The Radio Ciudad Primada de Cuba Libre station was precisely the medium charged with bringing about a virtual reality even more deceitful than the rivers, mountains, and highways with capricious names, because it was built on plans, promises, goals, and magical numbers that nobody took the care to prove, on constant calls to sacrifice, the watchfulness and discipline with which every one of the local leaders tried to
build the staircase for his own ascent—crowned with the prize of getting out of that lost place. My job consisted of receiving phone calls and messages from those figures so that I would look out for their interests, which they always called, of course, the country’s and the people’s interests. And my only alternative was to accept those conditions and, cynically and obediently, order the two alcoholic and moronic automatons who worked as writers to write about expectations exceeded, commitments accepted with revolutionary enthusiasm, goals achieved with patriotic combativeness, and incredible numbers and sacrifices taken on heroically, in order to give a rhetorical form to a nonexistent reality, based almost always on words and slogans, and very seldom on real plantains, sweet potatoes, and pumpkins. The only alternative was to refuse or, further still, quit and run away, and despite what I thought many times, fear of the consequences (canceling my university degree, for starters) paralyzed me, as it did so many others. That was the real reality that my predecessor had welcomed me to.

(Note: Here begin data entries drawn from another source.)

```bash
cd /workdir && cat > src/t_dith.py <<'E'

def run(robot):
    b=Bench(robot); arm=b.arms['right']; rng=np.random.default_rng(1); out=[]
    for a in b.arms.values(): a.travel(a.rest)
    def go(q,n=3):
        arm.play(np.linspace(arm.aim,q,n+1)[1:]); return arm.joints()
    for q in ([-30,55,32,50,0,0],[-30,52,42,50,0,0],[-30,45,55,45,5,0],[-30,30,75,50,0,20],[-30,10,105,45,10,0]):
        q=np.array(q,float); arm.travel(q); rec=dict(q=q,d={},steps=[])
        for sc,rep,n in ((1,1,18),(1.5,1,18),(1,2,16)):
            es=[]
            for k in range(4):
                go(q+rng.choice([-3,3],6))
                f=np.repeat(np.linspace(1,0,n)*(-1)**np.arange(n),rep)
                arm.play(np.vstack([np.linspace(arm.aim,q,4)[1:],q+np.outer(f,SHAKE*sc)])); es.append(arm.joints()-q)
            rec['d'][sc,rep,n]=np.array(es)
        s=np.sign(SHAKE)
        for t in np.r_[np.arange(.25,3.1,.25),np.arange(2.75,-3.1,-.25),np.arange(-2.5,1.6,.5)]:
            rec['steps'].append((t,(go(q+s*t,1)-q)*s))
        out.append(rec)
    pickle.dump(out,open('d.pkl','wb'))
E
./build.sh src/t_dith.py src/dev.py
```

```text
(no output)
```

But instead of doing that job pragmatically and shamelessly, like so many other people, and filling my free time with reading and literary projects, out of my own fear or incapacity to rebel I saw myself dragged by a whirlwind of activities, meetings, rallies, and gatherings always preceded by an invitation to the “journalist
compañero”
to the eating and drinking fests (who said there are shortages?) organized by the head of the morning and evening edition sectors. With a bit of surprise, I discovered that in that environment, my usual sexual shyness disappeared with the barriers brought down by alcohol, the feeling of escaping from the confinement of that remote place, and the urgency (my own and that of my occasional lovers) to free something within ourselves. I never ate, drank, or screwed so much or with so many women or in such inconceivable places as during those two years, at the end of which I ended up reacting like a cynic capable of lying without any scruples, with gonorrhea that I generously spread around, and—like many of the inhabitants of the area—turned into an alcoholic of the sort who have a drink of
aguardiente
and a cold beer for breakfast to clear up the effects of last night’s hangover.

Baracoa, it’s time to say it, is one of the island’s most beautiful and magical places, and its inhabitants are surprisingly kind and innocent people. Although I have never returned to visit—I am panic-stricken and terrified by the idea of returning there and by thinking that for some
reason I wouldn’t be able to leave again—I recall, like in a haze, the beauty of its sea, its decadent colonial fortresses, its mountains thick with vegetation, its multiple streams and rivers that could become furious, like the Toa. I recall the friendliness of its people—always willing to welcome outsiders and pariahs looking for a place to lose themselves—and the poverty that besieged the city for almost half a millennium and that was its true curse; a poverty that was still throbbing and was always discussed in the past tense, like something that had been definitively overcome, throughout my two years at the head of the “information center” of the local radio station.